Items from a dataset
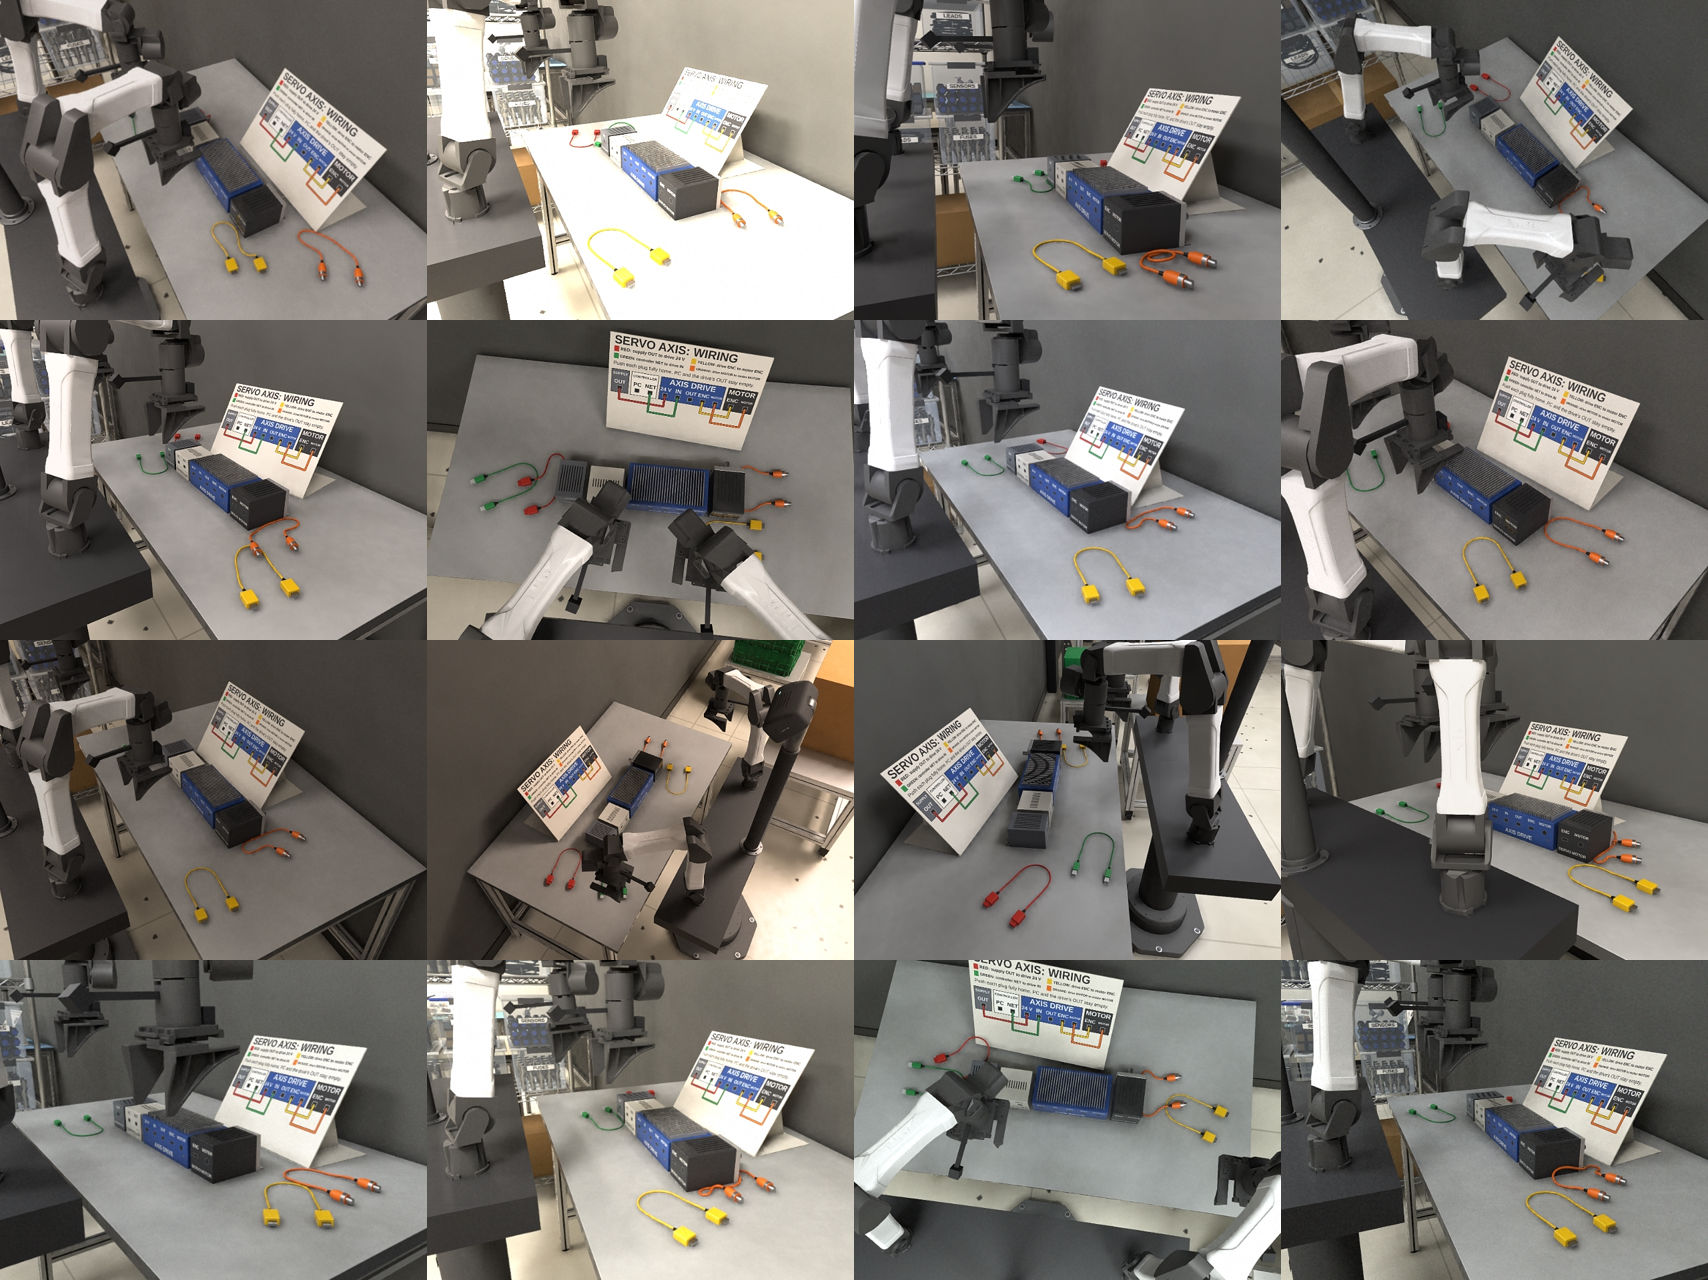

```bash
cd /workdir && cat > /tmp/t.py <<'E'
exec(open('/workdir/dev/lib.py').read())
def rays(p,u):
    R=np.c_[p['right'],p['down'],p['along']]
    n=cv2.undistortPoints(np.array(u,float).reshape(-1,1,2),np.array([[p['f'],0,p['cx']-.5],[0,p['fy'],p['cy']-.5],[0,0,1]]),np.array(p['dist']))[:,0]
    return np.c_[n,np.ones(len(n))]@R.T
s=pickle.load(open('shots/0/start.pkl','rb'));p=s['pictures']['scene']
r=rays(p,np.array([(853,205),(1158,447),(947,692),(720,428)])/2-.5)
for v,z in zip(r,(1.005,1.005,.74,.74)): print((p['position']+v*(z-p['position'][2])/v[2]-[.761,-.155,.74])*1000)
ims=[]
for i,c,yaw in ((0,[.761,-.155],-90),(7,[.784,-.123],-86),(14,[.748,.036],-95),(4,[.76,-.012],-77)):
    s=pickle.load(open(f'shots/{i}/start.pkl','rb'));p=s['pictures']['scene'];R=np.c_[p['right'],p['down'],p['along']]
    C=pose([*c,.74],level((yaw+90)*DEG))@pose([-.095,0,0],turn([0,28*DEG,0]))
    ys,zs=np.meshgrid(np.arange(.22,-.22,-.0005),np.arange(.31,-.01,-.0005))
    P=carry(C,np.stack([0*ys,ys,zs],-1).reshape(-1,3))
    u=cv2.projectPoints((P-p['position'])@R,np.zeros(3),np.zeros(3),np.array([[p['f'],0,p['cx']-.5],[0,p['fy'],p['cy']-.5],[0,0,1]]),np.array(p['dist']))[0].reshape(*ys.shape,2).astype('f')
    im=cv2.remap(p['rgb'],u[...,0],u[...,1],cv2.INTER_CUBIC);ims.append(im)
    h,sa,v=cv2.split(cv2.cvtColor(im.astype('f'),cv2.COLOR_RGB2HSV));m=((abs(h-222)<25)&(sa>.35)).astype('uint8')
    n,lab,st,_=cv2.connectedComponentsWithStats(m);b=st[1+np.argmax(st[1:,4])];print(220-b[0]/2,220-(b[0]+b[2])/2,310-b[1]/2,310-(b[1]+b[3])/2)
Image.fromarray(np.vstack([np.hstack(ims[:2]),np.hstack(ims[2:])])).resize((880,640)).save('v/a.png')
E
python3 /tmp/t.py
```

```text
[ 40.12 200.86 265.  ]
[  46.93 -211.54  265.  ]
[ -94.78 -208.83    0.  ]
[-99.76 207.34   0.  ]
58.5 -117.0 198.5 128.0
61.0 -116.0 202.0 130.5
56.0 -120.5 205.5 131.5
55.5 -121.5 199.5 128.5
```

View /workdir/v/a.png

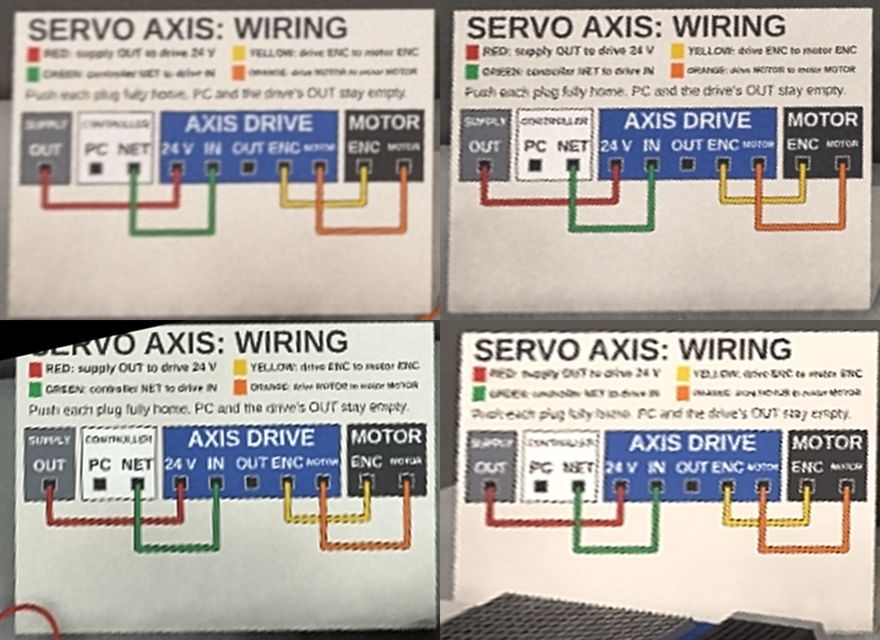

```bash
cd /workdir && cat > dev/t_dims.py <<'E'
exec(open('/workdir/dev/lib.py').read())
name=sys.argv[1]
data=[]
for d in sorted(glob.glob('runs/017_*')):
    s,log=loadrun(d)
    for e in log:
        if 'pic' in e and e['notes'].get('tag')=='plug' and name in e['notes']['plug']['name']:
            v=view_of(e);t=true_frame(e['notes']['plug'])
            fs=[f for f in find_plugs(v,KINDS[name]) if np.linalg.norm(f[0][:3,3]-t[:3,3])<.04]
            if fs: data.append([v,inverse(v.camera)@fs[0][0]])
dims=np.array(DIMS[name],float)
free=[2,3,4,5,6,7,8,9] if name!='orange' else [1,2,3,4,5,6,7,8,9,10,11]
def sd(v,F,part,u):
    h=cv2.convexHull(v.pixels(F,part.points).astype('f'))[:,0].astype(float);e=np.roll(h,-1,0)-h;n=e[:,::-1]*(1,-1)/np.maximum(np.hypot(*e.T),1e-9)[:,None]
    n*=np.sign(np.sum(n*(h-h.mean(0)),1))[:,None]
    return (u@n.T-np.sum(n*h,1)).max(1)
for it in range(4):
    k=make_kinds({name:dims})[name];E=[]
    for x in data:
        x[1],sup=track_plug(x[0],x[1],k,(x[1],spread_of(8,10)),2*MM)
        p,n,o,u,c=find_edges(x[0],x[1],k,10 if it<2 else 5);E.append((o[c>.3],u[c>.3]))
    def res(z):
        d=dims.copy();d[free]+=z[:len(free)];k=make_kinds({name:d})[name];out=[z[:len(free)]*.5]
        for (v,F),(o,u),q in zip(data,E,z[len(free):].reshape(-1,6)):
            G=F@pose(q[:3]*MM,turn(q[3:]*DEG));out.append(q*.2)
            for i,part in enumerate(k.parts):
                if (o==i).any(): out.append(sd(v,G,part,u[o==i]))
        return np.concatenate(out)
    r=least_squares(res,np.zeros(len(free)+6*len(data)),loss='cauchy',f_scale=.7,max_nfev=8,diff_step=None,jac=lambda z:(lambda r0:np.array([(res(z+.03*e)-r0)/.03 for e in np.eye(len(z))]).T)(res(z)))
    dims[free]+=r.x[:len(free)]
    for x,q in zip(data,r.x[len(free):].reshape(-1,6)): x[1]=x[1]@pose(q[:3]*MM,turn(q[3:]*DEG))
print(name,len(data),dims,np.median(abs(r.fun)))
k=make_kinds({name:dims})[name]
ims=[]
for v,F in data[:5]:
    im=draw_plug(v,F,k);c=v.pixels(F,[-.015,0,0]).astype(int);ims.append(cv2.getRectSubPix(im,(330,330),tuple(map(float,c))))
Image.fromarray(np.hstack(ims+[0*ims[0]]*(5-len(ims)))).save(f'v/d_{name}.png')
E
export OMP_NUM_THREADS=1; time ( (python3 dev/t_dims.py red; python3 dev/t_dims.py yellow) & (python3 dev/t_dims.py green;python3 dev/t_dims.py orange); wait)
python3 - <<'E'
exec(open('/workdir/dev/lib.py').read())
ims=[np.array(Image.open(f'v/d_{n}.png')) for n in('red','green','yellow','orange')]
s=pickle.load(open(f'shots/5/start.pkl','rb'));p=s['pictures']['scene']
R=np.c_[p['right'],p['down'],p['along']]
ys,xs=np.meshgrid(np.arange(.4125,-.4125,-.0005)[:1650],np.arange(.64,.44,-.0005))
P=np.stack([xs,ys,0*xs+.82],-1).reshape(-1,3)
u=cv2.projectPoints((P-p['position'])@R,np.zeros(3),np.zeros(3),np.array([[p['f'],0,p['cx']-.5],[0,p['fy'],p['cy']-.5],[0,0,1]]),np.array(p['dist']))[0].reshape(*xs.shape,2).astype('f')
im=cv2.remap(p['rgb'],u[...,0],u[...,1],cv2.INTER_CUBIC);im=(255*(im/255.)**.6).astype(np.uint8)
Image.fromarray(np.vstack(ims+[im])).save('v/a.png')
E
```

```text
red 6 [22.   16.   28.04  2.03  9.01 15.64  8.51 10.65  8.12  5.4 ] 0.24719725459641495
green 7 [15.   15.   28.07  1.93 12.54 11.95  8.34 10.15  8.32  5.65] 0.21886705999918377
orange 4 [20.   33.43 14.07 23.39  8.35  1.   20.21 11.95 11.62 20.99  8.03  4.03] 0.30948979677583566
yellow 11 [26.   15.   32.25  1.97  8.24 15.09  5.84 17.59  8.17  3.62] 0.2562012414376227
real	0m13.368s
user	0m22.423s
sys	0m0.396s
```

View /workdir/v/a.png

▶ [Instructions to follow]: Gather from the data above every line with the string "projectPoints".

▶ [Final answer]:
    u=cv2.projectPoints((P-p['position'])@R,np.zeros(3),np.zeros(3),np.array([[p['f'],0,p['cx']-.5],[0,p['fy'],p['cy']-.5],[0,0,1]]),np.array(p['dist']))[0].reshape(*ys.shape,2).astype('f')
u=cv2.projectPoints((P-p['position'])@R,np.zeros(3),np.zeros(3),np.array([[p['f'],0,p['cx']-.5],[0,p['fy'],p['cy']-.5],[0,0,1]]),np.array(p['dist']))[0].reshape(*xs.shape,2).astype('f')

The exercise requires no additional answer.